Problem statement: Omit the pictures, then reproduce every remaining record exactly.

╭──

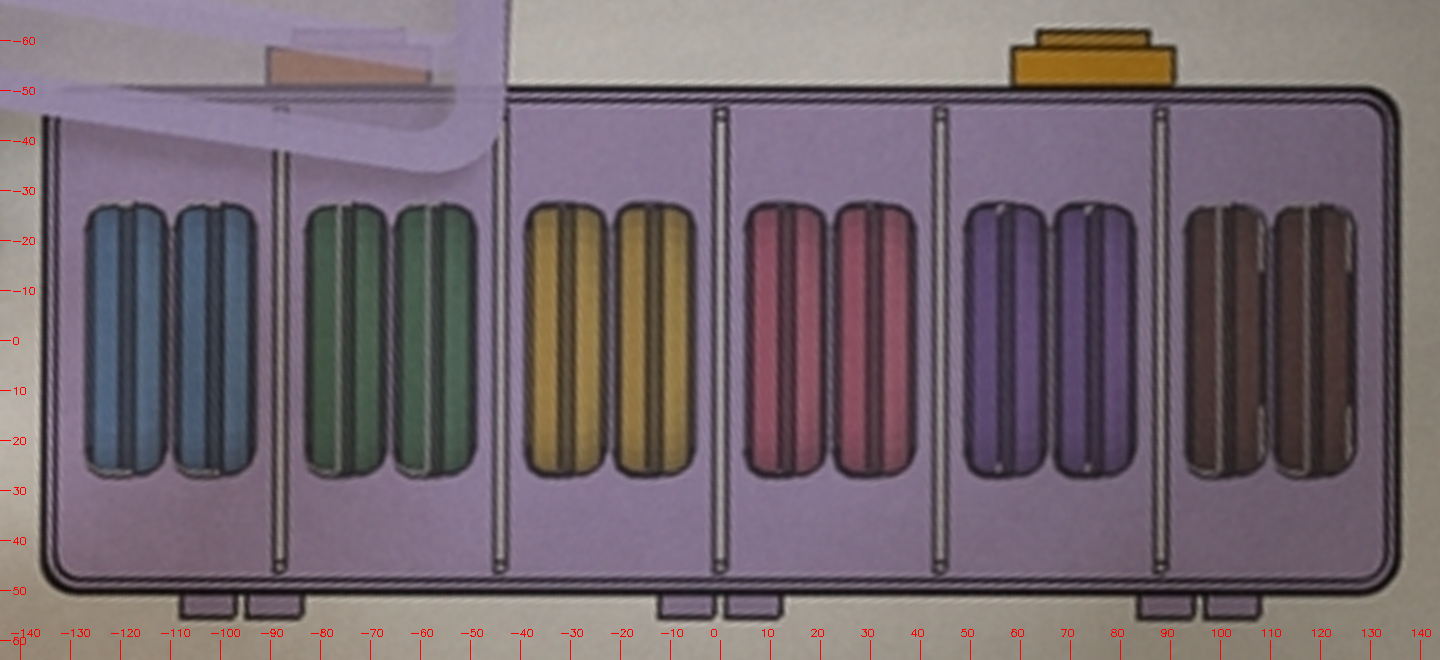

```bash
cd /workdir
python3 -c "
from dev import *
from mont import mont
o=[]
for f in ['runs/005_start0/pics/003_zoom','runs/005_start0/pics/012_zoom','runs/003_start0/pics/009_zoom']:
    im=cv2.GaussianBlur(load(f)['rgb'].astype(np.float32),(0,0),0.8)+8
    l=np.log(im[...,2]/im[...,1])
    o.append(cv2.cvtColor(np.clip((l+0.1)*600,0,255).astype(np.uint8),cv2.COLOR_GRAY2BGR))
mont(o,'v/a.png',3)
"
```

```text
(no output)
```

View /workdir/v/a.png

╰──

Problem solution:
```bash
cd /workdir
python3 -c "
from dev import *
from mont import mont
o=[]
for f in ['runs/005_start0/pics/003_zoom','runs/005_start0/pics/012_zoom','runs/003_start0/pics/009_zoom']:
    im=cv2.GaussianBlur(load(f)['rgb'].astype(np.float32),(0,0),0.8)+8
    l=np.log(im[...,2]/im[...,1])
    o.append(cv2.cvtColor(np.clip((l+0.1)*600,0,255).astype(np.uint8),cv2.COLOR_GRAY2BGR))
mont(o,'v/a.png',3)
"
```

```text
(no output)
```

View /workdir/v/a.png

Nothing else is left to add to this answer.